By Julius Strauss in Moscow
The Telegraph - UK
8-27-4
 
The Kremlin faced growing accusations of a cover-up yesterday as Russian officials announced that the black boxes of two crashed passenger jets had failed to yield evidence of a terrorist attack.
 
The two aircraft blew up and crashed within minutes of each other after take-off on Tuesday night, killing all 89 crew and passengers.
 
Russia's free media speculated that the security services were deliberately playing down suspicions of terrorism in an attempt to spare the Kremlin the embarrassment of admitting to serious lapses in security.
 
Despite earlier statements that suggested the black boxes were in good condition, officials said yesterday that they were damaged and would require lengthy analysis that may not yield results.
 
The FSB, the Russian security service, said on Wednesday - when the investigation was only a few hours old - that there was no evidence of terrorism.

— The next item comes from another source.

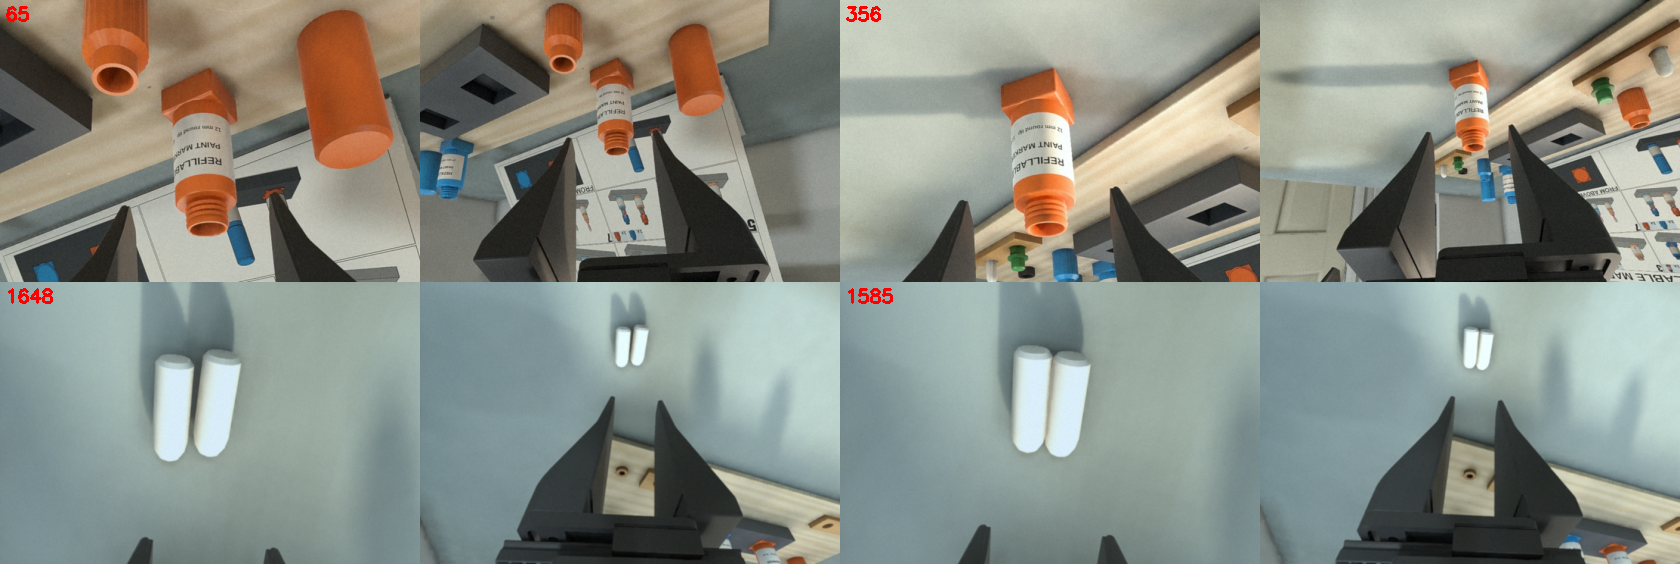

Critics say the announcement was hasty and politically motivated.
 
An explosives expert working at one of the crash sites was quoted in the liberal daily Kommersant as saying: "Our guys had not even got down to work when they heard on the radio that no evidence of a terrorist act had been found."
 
State-run television officials are reported to have told colleagues that instructions had been relayed from above that the word terrorism was to be avoided in broadcasts.
 
However, most independent experts concluded that a terrorist attack was the only feasible explanation for the crashes.
 
The leading theory put forward by explosives experts was that a member of ground staff attached timed bombs to the tail sections of the aircraft, possibly by magnets, shortly before take-off from Domodedovo airport, Moscow.
 
Another possibility was that baggage containing explosive devices was loaded on to the planes by ground staff.
 
Several daily newspapers quoted FSB sources as saying they were now working on the assumption that terrorists were responsible, despite the vague official statements.
 
An FSB source told Russki Courier: "Our main task now is not to find out who did it but how explosives could have got on board."
 
Chechen separatist rebels have long vowed to disrupt an election due to be held this Sunday to replace President Akhmad Kadyrov, the pro-Moscow leader assassinated in May.
 
According to Kommersant, sources in the FSB said playing down the possibility of terrorism "was just a game of words" and the Kremlin would come clean after the election.